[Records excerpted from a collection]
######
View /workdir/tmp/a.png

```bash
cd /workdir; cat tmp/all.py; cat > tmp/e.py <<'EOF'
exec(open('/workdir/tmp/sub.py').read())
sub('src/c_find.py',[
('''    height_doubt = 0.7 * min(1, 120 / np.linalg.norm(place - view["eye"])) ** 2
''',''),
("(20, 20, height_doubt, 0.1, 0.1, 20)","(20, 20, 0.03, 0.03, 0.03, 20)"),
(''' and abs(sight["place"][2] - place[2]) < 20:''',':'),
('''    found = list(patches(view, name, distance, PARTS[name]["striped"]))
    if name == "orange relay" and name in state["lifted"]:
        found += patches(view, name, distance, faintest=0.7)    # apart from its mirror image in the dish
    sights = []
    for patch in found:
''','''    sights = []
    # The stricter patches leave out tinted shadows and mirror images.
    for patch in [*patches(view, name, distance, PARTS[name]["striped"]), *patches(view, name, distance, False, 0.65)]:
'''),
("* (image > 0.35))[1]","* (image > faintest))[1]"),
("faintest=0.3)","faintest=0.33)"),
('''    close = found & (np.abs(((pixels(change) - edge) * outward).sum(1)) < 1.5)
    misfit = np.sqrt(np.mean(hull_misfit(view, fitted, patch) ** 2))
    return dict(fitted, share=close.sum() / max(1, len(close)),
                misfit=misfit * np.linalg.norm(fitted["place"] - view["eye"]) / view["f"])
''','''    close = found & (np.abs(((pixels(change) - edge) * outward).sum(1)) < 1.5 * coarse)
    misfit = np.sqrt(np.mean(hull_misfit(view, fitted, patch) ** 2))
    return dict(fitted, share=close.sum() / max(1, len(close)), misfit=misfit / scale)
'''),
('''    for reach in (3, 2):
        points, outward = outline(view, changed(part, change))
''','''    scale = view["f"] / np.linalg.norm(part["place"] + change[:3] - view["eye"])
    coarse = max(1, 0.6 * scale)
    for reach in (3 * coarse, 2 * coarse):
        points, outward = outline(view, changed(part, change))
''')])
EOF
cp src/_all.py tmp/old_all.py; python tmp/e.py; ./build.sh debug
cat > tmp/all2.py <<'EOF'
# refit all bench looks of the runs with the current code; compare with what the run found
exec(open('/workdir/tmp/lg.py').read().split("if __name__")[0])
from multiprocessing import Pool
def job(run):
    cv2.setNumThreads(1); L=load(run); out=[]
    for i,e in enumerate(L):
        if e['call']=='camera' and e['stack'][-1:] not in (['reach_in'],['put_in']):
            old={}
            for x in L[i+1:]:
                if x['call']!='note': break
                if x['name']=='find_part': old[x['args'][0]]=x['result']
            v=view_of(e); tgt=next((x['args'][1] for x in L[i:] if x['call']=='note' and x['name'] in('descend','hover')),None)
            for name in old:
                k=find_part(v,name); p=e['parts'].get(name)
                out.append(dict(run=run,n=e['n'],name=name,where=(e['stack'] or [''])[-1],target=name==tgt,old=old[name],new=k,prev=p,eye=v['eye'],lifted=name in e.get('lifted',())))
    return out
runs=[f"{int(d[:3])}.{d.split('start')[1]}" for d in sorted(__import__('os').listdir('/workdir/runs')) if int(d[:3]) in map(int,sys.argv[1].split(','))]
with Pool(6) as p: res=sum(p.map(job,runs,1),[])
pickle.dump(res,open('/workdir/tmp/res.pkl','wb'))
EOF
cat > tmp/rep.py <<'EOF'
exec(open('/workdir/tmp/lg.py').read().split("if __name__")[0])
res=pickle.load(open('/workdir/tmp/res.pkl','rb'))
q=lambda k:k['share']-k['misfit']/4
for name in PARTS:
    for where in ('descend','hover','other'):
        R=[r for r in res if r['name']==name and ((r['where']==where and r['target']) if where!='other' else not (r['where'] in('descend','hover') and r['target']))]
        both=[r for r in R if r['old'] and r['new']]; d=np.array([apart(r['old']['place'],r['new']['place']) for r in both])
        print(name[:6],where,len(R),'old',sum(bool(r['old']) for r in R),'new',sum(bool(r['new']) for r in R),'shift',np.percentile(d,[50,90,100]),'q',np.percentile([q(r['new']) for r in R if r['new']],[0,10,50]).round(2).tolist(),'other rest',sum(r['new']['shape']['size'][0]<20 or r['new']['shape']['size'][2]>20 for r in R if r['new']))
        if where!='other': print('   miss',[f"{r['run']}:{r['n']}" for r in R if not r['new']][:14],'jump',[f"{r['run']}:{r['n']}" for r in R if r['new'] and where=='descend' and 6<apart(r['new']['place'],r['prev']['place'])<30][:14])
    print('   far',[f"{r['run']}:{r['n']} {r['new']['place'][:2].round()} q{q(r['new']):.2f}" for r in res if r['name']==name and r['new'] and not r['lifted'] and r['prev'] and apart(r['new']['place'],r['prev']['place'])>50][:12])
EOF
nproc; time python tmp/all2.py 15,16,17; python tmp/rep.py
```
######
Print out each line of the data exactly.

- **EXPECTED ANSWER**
View /workdir/tmp/a.png

```bash
cd /workdir; cat tmp/all.py; cat > tmp/e.py <<'EOF'
exec(open('/workdir/tmp/sub.py').read())
sub('src/c_find.py',[
('''    height_doubt = 0.7 * min(1, 120 / np.linalg.norm(place - view["eye"])) ** 2
''',''),
("(20, 20, height_doubt, 0.1, 0.1, 20)","(20, 20, 0.03, 0.03, 0.03, 20)"),
(''' and abs(sight["place"][2] - place[2]) < 20:''',':'),
('''    found = list(patches(view, name, distance, PARTS[name]["striped"]))
    if name == "orange relay" and name in state["lifted"]:
        found += patches(view, name, distance, faintest=0.7)    # apart from its mirror image in the dish
    sights = []
    for patch in found:
''','''    sights = []
    # The stricter patches leave out tinted shadows and mirror images.
    for patch in [*patches(view, name, distance, PARTS[name]["striped"]), *patches(view, name, distance, False, 0.65)]:
'''),
("* (image > 0.35))[1]","* (image > faintest))[1]"),
("faintest=0.3)","faintest=0.33)"),
('''    close = found & (np.abs(((pixels(change) - edge) * outward).sum(1)) < 1.5)
    misfit = np.sqrt(np.mean(hull_misfit(view, fitted, patch) ** 2))
    return dict(fitted, share=close.sum() / max(1, len(close)),
                misfit=misfit * np.linalg.norm(fitted["place"] - view["eye"]) / view["f"])
''','''    close = found & (np.abs(((pixels(change) - edge) * outward).sum(1)) < 1.5 * coarse)
    misfit = np.sqrt(np.mean(hull_misfit(view, fitted, patch) ** 2))
    return dict(fitted, share=close.sum() / max(1, len(close)), misfit=misfit / scale)
'''),
('''    for reach in (3, 2):
        points, outward = outline(view, changed(part, change))
''','''    scale = view["f"] / np.linalg.norm(part["place"] + change[:3] - view["eye"])
    coarse = max(1, 0.6 * scale)
    for reach in (3 * coarse, 2 * coarse):
        points, outward = outline(view, changed(part, change))
''')])
EOF
cp src/_all.py tmp/old_all.py; python tmp/e.py; ./build.sh debug
cat > tmp/all2.py <<'EOF'
# refit all bench looks of the runs with the current code; compare with what the run found
exec(open('/workdir/tmp/lg.py').read().split("if __name__")[0])
from multiprocessing import Pool
def job(run):
    cv2.setNumThreads(1); L=load(run); out=[]
    for i,e in enumerate(L):
        if e['call']=='camera' and e['stack'][-1:] not in (['reach_in'],['put_in']):
            old={}
            for x in L[i+1:]:
                if x['call']!='note': break
                if x['name']=='find_part': old[x['args'][0]]=x['result']
            v=view_of(e); tgt=next((x['args'][1] for x in L[i:] if x['call']=='note' and x['name'] in('descend','hover')),None)
            for name in old:
                k=find_part(v,name); p=e['parts'].get(name)
                out.append(dict(run=run,n=e['n'],name=name,where=(e['stack'] or [''])[-1],target=name==tgt,old=old[name],new=k,prev=p,eye=v['eye'],lifted=name in e.get('lifted',())))
    return out
runs=[f"{int(d[:3])}.{d.split('start')[1]}" for d in sorted(__import__('os').listdir('/workdir/runs')) if int(d[:3]) in map(int,sys.argv[1].split(','))]
with Pool(6) as p: res=sum(p.map(job,runs,1),[])
pickle.dump(res,open('/workdir/tmp/res.pkl','wb'))
EOF
cat > tmp/rep.py <<'EOF'
exec(open('/workdir/tmp/lg.py').read().split("if __name__")[0])
res=pickle.load(open('/workdir/tmp/res.pkl','rb'))
q=lambda k:k['share']-k['misfit']/4
for name in PARTS:
    for where in ('descend','hover','other'):
        R=[r for r in res if r['name']==name and ((r['where']==where and r['target']) if where!='other' else not (r['where'] in('descend','hover') and r['target']))]
        both=[r for r in R if r['old'] and r['new']]; d=np.array([apart(r['old']['place'],r['new']['place']) for r in both])
        print(name[:6],where,len(R),'old',sum(bool(r['old']) for r in R),'new',sum(bool(r['new']) for r in R),'shift',np.percentile(d,[50,90,100]),'q',np.percentile([q(r['new']) for r in R if r['new']],[0,10,50]).round(2).tolist(),'other rest',sum(r['new']['shape']['size'][0]<20 or r['new']['shape']['size'][2]>20 for r in R if r['new']))
        if where!='other': print('   miss',[f"{r['run']}:{r['n']}" for r in R if not r['new']][:14],'jump',[f"{r['run']}:{r['n']}" for r in R if r['new'] and where=='descend' and 6<apart(r['new']['place'],r['prev']['place'])<30][:14])
    print('   far',[f"{r['run']}:{r['n']} {r['new']['place'][:2].round()} q{q(r['new']):.2f}" for r in res if r['name']==name and r['new'] and not r['lifted'] and r['prev'] and apart(r['new']['place'],r['prev']['place'])>50][:12])
EOF
nproc; time python tmp/all2.py 15,16,17; python tmp/rep.py
```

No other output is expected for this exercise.